Now I'm going to discuss the three poems that im going to explain afterwards. Now these three poems shows us childhood and its general view from every character as we see the poets describe situation or part of there life that's likely to be a part of there life , every one of them feels and senses and remembers his days when he was a child having a mother and a father but there are differences between the three poets about there sadness and happiness and if they were really happy expressing there feelings in the poem or really sad about what had gone and never come back regretting that they got old and being men and never seeing the past but in these poems they see it when they smell, feel and hear something so as we see the three poems that will make child hood having more appearance is half past two by u.a.fanthorpe and piano by Dh.lawerence and my parents kept me from children who were rough by Stephen spender.

'Half Past Two' is a poem in which Fanthorpe describes how a young child is given a detention for an unspecified misdemeanor and is forgotten by his teacher. Fanthorpe draws on her experience as a teacher to describe the scene as seen through the child's eyes.

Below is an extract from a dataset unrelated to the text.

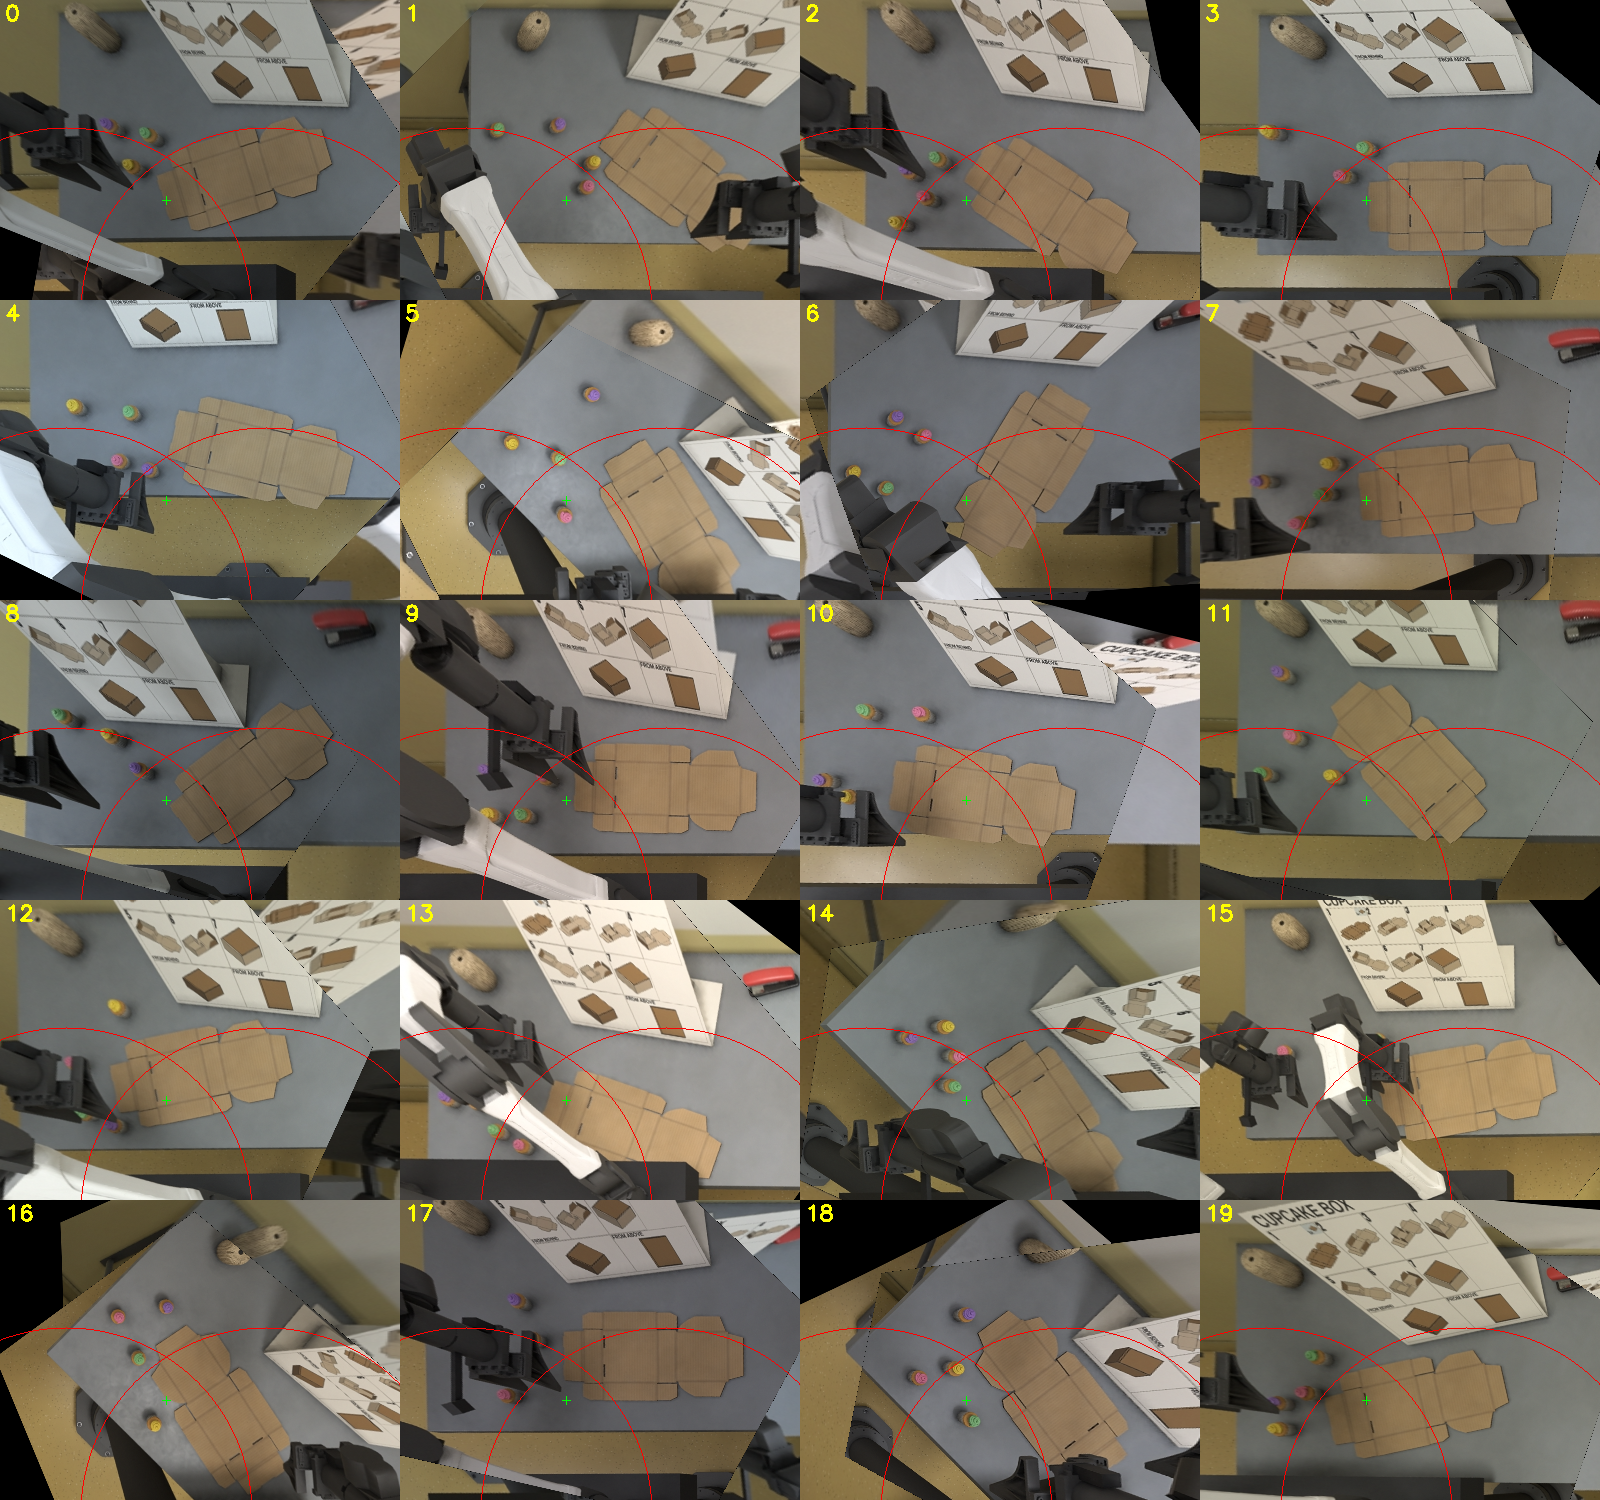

The Title of the poem tells me a lot of information even before I read the poem. The information it puts across is that: A boy is told to stay behind until 'Half Past Two' but this has no meaning to him because he has no concept of 'time'. The boy can't tell the time but yet he divides the day up into familiar, recognizable units, as in 'schooltime', 'lunchtime', 'hometime'.

"Half Past Two" uses a lot of different tones, tones such as: Nostalgic Innocent, Dream Like!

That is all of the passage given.